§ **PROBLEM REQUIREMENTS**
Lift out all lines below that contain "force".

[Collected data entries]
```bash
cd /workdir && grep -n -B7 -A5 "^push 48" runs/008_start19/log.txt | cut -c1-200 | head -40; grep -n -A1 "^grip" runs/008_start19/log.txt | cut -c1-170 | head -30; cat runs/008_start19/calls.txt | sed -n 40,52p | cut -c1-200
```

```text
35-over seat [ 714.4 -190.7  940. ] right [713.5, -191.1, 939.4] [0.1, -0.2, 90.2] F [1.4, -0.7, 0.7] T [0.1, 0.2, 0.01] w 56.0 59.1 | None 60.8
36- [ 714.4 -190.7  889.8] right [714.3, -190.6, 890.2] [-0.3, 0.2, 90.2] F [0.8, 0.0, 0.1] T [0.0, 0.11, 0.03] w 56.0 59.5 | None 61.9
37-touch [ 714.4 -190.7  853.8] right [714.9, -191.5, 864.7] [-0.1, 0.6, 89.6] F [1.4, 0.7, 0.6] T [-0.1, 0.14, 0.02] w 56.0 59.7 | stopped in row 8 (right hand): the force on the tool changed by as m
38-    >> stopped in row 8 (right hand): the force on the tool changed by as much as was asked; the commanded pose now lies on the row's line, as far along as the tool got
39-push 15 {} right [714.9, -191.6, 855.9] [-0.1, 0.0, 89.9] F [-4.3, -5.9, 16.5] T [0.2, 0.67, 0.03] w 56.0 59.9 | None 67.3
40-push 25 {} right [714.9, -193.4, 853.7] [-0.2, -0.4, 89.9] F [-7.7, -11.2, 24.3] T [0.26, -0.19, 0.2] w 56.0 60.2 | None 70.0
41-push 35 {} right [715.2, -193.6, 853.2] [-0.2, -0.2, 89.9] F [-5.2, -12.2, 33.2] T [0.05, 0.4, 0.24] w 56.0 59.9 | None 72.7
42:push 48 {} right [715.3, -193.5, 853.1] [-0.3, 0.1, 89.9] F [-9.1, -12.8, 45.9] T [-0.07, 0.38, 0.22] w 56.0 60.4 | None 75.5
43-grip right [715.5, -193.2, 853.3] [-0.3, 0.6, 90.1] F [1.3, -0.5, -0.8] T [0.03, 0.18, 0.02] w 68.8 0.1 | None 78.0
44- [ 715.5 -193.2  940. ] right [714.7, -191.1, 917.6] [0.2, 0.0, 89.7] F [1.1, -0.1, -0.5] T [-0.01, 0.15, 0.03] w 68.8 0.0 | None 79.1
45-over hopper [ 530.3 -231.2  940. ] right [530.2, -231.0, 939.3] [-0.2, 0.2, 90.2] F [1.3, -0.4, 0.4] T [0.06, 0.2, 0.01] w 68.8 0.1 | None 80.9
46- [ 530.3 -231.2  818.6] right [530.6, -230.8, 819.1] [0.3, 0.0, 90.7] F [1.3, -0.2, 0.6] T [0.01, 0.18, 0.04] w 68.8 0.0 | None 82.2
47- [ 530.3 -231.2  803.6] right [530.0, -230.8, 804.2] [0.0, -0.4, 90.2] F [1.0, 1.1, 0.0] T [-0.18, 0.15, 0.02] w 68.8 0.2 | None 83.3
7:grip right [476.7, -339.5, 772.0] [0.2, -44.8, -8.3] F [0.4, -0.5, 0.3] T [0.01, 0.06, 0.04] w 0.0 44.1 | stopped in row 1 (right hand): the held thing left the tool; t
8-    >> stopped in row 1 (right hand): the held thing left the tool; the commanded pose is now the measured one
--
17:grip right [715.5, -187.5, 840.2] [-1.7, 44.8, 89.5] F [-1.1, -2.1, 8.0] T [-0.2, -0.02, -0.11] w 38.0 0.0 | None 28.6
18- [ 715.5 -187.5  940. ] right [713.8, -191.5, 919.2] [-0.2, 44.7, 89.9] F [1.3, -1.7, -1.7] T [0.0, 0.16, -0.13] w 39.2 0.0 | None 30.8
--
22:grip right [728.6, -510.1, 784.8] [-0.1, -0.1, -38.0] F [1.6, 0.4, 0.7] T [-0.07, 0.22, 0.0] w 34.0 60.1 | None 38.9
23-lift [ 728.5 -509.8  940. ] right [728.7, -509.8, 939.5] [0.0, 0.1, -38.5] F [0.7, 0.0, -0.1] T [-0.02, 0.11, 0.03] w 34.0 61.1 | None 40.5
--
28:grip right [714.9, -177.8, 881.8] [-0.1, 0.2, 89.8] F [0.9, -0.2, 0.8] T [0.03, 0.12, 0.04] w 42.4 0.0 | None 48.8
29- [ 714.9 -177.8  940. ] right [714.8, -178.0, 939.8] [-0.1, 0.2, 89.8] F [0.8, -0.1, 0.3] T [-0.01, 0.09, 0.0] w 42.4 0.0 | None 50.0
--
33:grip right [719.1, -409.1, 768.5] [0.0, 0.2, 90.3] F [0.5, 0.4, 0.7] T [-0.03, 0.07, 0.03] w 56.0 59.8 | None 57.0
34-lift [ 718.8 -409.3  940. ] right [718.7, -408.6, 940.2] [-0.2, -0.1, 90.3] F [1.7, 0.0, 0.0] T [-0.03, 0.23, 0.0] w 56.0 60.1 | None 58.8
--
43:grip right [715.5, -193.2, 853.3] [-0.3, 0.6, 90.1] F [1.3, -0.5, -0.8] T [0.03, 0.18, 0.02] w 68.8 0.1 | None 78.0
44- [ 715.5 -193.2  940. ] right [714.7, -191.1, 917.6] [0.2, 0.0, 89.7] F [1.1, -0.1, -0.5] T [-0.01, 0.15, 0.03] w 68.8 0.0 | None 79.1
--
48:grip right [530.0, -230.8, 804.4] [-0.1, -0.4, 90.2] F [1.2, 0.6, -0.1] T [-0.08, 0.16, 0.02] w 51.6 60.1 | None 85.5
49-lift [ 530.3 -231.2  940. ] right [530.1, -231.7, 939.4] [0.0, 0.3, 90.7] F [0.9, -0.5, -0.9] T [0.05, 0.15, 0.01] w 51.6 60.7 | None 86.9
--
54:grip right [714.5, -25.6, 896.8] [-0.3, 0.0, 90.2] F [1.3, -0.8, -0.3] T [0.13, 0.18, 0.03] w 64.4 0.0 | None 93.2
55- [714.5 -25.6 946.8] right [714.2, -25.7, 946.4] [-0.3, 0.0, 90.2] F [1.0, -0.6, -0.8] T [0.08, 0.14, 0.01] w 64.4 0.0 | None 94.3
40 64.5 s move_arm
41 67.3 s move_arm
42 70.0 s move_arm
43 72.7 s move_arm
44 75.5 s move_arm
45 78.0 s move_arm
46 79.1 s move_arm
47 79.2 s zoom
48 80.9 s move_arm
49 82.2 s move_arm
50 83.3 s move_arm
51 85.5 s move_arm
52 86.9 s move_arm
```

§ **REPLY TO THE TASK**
37-touch [ 714.4 -190.7  853.8] right [714.9, -191.5, 864.7] [-0.1, 0.6, 89.6] F [1.4, 0.7, 0.6] T [-0.1, 0.14, 0.02] w 56.0 59.7 | stopped in row 8 (right hand): the force on the tool changed by as m
38-    >> stopped in row 8 (right hand): the force on the tool changed by as much as was asked; the commanded pose now lies on the row's line, as far along as the tool got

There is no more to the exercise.